During this shutdown, I did a little pcb layout for my triggered common-collector Colpitts oscillator, and had some boards fabbed. A manufacturing person came in today and built a couple for me.
It's a triggered 125 MHz oscillator that will be used to time delays in a laser system. We want minimal time jitter so I tried to keep the Q up. The inductor is a Coilcraft Midi-Spring.

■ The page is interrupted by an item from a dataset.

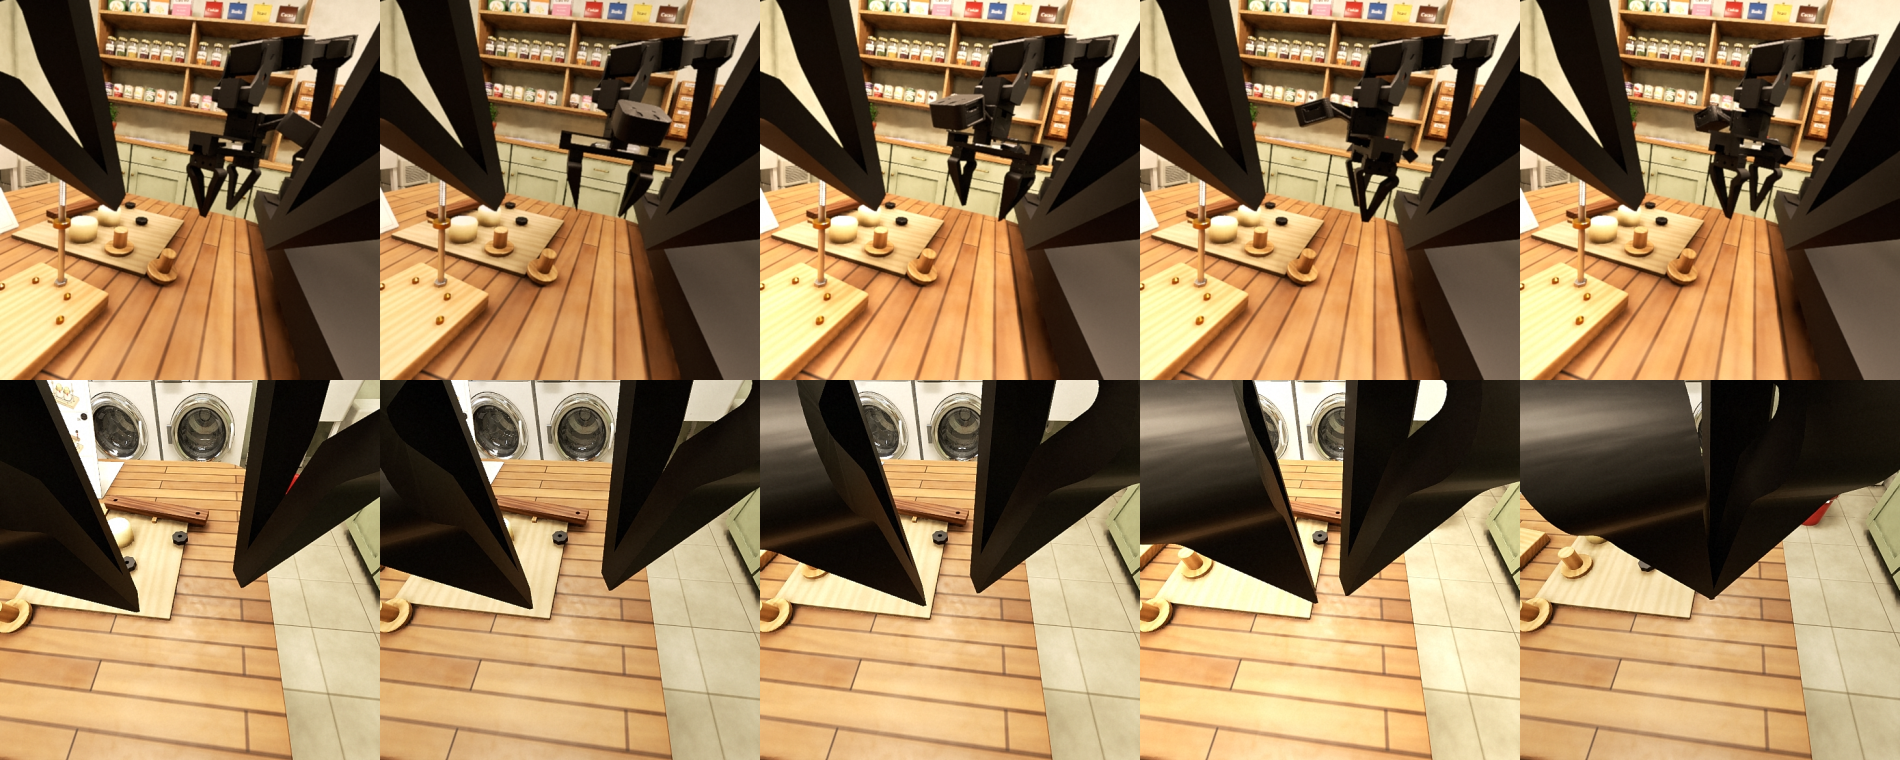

I used a BFT25 super-fast transistor, but it oscillates at more frequencies than I intended. Tons of jitter. The choice was to add a base resistor or go with another transistor. A BFS17 seems to work fine. That's a great little npn, fast but not too fast.
Here's the board
and here's the roughly 250th rising edge after it's triggered to run
at 100 ps/div. I haven't figured out how to get that scope to measure the RMS jitter on that edge; it's obviously smarter than I am, and lets me know. If I eyeball the p-p jitter and divide by 5 for RMS, I'm estimating 4 ps RMS jitter at 2 us out from start, which is a ratio of
500K:1. That's unheard of, so I may be doing something wrong.We plan to phase-lock this to a good OCXO, but it will take a while to lock, so the better the open-loop Colpitts behavior, the less frantic we need to be about the DPLL. 2 microseconds is plenty of time to do the math.
It's out on the bench, so I'll put it in a metal chocloate box with some feed-thrus for better EMI shielding. Gotta empty the box first.
I need to temperature compensate it and play with the active guard idea.
Phil H helped me think about this. Thanks.